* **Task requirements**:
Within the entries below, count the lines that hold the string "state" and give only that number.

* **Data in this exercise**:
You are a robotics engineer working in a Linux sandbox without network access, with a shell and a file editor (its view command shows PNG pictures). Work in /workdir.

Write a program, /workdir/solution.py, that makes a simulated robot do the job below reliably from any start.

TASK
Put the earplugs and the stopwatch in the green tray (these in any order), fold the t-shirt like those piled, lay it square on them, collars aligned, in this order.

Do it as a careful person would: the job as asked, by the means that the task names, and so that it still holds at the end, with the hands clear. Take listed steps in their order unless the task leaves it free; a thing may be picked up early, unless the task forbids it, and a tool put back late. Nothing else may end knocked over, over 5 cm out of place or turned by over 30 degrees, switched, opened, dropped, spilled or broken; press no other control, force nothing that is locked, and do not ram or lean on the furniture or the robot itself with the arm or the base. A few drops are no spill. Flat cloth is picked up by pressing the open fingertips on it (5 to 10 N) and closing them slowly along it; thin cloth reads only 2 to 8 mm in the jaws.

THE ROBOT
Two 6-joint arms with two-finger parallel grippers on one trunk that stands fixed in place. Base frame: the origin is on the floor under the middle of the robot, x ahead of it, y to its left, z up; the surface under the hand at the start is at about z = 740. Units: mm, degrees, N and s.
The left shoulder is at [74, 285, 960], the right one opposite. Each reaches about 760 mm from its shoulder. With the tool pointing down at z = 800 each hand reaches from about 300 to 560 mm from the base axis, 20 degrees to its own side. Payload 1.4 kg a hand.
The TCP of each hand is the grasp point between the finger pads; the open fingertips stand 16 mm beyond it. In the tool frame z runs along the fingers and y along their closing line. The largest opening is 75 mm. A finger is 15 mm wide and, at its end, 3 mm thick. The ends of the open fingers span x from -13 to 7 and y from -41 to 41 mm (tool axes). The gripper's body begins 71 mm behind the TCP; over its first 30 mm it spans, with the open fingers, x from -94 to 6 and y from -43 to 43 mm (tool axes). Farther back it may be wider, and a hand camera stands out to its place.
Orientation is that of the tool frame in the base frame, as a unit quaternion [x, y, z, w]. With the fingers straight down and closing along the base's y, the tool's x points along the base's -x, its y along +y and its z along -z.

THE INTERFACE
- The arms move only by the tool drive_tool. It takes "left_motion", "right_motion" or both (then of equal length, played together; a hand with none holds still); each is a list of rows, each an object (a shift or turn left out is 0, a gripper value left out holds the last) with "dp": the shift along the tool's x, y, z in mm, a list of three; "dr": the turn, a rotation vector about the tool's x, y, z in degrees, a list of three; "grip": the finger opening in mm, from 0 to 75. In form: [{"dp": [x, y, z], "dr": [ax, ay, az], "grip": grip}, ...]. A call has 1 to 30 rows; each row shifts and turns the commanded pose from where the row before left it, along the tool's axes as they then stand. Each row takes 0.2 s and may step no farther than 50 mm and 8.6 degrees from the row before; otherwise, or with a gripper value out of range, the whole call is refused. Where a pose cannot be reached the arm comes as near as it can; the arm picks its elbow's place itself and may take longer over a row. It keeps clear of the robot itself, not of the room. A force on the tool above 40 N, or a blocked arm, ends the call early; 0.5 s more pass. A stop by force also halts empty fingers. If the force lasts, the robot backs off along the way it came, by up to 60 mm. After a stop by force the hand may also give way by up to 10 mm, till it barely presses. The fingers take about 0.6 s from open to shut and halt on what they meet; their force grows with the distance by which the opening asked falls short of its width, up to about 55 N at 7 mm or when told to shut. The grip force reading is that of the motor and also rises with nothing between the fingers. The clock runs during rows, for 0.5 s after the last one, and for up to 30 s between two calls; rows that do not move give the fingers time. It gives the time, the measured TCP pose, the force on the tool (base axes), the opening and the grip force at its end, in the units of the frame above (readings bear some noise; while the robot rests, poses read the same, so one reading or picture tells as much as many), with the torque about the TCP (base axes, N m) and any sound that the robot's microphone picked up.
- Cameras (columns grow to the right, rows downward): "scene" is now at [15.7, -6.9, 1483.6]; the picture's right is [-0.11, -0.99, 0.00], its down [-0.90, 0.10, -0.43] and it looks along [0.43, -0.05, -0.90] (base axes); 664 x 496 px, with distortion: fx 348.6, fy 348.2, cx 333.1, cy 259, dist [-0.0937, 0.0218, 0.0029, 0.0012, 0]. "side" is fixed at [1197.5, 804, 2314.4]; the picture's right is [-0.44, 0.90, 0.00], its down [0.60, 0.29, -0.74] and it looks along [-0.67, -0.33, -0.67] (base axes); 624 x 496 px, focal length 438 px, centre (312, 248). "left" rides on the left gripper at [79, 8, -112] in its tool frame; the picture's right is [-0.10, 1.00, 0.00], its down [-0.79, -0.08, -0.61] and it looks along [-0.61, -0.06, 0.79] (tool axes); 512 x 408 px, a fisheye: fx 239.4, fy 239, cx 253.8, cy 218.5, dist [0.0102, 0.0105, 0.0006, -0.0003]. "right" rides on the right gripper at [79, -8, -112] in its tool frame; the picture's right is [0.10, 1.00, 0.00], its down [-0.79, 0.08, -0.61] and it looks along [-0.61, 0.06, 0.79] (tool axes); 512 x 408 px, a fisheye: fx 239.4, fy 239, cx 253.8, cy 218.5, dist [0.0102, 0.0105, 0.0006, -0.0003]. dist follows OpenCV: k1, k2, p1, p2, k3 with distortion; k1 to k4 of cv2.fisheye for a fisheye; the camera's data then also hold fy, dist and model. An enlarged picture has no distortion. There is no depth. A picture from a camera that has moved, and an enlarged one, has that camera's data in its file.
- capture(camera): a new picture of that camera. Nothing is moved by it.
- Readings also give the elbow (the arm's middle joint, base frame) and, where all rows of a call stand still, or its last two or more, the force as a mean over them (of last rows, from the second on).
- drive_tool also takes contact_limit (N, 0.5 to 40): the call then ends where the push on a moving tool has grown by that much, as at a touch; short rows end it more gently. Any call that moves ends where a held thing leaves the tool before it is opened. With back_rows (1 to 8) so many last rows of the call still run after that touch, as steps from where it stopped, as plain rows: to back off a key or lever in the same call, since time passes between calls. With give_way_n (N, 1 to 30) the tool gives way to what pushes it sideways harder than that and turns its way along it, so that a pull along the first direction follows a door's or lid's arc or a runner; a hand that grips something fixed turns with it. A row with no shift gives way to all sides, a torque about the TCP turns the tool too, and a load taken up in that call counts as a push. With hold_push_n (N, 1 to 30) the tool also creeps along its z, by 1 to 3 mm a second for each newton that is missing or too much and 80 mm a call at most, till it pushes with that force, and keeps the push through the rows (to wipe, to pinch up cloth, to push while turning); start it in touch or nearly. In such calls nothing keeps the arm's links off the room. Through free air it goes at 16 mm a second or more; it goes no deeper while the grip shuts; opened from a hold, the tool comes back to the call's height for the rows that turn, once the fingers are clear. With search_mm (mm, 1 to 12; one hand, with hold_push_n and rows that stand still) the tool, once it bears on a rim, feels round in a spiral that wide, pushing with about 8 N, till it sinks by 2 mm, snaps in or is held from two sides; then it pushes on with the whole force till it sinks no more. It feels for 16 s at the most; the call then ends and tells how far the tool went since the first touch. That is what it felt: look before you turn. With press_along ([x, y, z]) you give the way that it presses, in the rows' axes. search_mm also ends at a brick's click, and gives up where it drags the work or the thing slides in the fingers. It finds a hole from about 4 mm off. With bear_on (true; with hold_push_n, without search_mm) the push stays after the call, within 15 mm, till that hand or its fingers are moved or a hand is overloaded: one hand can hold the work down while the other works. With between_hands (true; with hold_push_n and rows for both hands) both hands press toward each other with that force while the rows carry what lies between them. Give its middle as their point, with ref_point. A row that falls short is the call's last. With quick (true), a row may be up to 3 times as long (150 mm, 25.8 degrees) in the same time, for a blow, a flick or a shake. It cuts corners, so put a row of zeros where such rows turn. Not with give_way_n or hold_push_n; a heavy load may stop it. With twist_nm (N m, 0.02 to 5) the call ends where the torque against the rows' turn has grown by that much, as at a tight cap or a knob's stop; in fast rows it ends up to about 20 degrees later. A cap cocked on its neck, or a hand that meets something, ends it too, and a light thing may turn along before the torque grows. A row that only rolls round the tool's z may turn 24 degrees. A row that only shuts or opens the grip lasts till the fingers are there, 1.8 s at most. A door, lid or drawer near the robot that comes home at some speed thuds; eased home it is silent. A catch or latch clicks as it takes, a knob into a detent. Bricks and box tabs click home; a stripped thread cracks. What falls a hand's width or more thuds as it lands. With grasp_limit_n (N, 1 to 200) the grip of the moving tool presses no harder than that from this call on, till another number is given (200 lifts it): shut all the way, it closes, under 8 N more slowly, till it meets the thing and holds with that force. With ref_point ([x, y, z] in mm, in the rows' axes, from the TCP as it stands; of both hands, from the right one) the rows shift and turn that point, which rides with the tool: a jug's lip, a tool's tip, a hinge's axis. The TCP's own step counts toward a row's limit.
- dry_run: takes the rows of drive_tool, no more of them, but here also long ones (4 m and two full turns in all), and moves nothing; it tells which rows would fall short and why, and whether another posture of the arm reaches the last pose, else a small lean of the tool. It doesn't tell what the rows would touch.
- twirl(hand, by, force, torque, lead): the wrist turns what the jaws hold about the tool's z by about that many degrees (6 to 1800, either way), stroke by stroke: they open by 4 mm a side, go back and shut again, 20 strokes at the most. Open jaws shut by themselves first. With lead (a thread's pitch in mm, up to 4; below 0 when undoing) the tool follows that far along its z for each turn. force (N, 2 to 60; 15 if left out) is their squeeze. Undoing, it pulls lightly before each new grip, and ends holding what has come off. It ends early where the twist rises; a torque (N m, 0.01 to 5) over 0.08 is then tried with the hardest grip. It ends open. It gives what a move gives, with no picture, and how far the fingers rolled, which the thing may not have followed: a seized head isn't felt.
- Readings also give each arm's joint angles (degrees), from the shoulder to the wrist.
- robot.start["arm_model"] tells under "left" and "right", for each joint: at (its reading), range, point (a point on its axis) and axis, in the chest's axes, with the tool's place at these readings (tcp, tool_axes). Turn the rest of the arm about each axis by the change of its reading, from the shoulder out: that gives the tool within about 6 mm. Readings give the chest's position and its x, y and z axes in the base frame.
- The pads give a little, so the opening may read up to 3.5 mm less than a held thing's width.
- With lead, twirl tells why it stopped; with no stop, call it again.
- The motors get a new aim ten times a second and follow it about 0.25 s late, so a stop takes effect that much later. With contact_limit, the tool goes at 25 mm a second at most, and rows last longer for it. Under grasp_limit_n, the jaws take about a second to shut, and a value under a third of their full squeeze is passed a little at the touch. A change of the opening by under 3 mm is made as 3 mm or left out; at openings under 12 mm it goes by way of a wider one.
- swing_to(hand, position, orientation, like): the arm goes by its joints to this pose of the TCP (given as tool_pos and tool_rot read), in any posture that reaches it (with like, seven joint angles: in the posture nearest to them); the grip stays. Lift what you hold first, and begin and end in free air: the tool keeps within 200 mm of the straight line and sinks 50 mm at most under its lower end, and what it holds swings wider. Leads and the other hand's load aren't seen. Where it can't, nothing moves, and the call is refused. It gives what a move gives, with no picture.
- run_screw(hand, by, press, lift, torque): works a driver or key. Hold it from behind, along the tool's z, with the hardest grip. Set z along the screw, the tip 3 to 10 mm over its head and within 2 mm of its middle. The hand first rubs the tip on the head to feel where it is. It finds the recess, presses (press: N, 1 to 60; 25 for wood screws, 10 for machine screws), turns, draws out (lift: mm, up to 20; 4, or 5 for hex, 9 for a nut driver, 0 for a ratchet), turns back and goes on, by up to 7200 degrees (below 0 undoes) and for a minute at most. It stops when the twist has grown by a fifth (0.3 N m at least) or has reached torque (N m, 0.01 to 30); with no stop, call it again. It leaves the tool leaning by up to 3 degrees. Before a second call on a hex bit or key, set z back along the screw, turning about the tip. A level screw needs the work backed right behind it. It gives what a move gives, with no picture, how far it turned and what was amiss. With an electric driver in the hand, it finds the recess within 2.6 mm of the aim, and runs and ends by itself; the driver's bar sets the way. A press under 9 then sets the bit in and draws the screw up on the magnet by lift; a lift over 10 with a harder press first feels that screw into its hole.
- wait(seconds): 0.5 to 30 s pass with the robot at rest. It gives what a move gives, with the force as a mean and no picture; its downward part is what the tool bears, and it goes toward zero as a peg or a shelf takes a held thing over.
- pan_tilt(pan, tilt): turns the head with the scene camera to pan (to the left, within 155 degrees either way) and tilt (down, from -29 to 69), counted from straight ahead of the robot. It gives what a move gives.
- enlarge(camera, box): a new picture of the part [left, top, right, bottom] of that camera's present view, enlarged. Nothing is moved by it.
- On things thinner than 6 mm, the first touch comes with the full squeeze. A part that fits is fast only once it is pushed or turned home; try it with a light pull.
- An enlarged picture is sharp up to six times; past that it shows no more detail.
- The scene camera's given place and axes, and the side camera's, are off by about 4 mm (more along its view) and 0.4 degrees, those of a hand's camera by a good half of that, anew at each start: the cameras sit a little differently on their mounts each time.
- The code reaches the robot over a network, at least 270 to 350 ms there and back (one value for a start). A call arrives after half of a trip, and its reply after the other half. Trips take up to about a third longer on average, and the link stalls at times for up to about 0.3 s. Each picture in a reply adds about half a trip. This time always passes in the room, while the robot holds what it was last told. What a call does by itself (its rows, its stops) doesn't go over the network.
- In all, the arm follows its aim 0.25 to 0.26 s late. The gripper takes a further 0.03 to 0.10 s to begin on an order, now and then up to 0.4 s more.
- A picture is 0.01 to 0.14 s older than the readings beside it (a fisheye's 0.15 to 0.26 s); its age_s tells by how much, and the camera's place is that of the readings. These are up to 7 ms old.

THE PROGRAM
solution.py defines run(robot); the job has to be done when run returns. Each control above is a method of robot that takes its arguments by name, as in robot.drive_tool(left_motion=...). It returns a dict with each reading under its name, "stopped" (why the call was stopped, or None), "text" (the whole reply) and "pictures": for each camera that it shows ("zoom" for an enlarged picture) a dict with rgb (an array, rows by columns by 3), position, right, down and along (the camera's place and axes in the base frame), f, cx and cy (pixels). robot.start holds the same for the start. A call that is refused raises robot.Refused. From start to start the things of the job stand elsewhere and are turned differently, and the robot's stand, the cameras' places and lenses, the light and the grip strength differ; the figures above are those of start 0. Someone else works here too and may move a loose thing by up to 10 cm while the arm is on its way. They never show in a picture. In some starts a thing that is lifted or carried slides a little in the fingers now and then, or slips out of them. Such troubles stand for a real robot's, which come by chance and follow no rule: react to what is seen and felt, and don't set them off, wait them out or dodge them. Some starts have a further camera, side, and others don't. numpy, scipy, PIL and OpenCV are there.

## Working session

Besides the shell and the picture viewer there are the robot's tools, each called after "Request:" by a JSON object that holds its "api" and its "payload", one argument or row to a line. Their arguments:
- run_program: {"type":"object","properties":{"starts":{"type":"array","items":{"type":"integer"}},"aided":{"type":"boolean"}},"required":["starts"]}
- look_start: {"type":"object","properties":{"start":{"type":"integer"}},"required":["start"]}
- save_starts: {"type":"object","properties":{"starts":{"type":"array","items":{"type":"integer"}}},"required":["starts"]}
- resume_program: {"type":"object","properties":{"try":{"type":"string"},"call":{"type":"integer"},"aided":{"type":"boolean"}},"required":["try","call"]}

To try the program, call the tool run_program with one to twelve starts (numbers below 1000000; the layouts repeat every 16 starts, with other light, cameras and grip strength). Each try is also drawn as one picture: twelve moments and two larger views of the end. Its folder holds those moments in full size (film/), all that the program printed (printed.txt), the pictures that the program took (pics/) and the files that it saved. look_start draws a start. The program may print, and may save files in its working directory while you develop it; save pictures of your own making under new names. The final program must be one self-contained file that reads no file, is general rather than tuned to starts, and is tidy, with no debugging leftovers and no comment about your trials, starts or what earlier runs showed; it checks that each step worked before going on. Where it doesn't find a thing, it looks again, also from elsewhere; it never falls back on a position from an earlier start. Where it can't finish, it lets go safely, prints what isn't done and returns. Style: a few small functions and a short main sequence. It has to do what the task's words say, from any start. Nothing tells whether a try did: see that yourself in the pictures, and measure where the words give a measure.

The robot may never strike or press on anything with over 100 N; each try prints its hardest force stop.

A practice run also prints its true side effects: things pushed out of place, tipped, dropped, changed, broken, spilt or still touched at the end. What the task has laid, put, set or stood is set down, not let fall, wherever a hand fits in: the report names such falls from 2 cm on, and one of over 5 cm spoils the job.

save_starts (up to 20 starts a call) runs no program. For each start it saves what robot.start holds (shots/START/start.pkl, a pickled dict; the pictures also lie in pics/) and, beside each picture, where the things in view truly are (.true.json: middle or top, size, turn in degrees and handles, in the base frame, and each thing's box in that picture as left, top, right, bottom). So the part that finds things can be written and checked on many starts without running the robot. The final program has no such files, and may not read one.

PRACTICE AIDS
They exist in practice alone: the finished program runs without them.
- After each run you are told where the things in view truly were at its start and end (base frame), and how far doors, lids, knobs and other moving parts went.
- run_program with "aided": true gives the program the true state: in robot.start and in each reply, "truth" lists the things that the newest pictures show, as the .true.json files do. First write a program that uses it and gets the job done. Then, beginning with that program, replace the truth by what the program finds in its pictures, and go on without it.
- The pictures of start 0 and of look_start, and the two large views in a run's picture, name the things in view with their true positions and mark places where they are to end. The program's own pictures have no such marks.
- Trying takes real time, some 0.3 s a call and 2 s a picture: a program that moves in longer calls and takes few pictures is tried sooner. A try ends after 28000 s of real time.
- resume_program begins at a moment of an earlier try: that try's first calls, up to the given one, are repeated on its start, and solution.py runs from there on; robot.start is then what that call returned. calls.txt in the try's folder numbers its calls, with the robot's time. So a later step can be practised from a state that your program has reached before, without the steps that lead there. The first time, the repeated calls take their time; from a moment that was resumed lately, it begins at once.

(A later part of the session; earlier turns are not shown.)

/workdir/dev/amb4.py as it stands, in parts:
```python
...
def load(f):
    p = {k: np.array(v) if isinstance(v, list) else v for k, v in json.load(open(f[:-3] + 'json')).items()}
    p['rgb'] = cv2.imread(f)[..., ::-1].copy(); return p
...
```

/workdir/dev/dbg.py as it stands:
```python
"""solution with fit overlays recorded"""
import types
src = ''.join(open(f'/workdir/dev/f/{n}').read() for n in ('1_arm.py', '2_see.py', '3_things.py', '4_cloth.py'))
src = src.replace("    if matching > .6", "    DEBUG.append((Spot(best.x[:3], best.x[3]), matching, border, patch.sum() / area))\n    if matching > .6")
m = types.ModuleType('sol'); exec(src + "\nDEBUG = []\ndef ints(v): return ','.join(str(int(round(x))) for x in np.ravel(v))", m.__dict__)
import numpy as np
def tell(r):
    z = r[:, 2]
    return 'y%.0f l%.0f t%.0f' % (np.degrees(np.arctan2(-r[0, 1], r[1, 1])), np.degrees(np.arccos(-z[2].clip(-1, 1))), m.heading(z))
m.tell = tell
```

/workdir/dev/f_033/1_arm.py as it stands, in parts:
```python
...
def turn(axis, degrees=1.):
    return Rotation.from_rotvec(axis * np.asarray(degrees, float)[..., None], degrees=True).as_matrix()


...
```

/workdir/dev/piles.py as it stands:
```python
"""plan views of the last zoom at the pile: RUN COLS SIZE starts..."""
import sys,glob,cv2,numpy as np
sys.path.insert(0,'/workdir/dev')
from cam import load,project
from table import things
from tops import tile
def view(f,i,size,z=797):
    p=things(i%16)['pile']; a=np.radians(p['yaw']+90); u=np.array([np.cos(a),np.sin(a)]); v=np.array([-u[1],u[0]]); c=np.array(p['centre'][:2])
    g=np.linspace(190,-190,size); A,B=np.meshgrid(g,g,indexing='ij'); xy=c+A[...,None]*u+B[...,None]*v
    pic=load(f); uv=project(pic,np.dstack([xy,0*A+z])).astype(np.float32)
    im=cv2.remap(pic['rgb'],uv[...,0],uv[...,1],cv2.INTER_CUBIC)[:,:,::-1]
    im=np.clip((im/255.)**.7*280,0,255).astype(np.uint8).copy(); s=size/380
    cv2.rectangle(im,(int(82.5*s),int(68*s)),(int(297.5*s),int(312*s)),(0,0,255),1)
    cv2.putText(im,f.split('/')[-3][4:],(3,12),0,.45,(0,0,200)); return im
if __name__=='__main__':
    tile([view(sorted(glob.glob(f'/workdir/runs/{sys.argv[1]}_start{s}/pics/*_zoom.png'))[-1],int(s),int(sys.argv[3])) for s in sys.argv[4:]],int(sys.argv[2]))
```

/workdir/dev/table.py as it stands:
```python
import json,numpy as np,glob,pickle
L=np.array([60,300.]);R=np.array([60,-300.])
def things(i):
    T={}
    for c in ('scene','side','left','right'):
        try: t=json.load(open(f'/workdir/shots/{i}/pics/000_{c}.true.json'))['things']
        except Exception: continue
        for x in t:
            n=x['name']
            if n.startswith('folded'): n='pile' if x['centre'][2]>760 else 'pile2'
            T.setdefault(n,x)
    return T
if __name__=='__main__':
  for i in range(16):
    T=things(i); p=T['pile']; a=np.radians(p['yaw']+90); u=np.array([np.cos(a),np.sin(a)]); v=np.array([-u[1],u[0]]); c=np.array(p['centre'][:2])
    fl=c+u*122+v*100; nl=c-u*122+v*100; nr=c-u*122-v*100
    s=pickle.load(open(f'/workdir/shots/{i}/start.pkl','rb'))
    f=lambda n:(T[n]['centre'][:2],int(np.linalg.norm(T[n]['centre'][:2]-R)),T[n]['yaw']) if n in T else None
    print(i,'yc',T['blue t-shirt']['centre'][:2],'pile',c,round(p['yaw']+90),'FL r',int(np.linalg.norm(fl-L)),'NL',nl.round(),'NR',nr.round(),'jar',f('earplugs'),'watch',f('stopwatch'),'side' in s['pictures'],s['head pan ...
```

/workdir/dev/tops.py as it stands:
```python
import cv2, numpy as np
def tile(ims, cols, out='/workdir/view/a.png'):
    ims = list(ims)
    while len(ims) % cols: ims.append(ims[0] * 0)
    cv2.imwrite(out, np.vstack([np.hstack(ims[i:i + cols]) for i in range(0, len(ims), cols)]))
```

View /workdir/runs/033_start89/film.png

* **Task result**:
2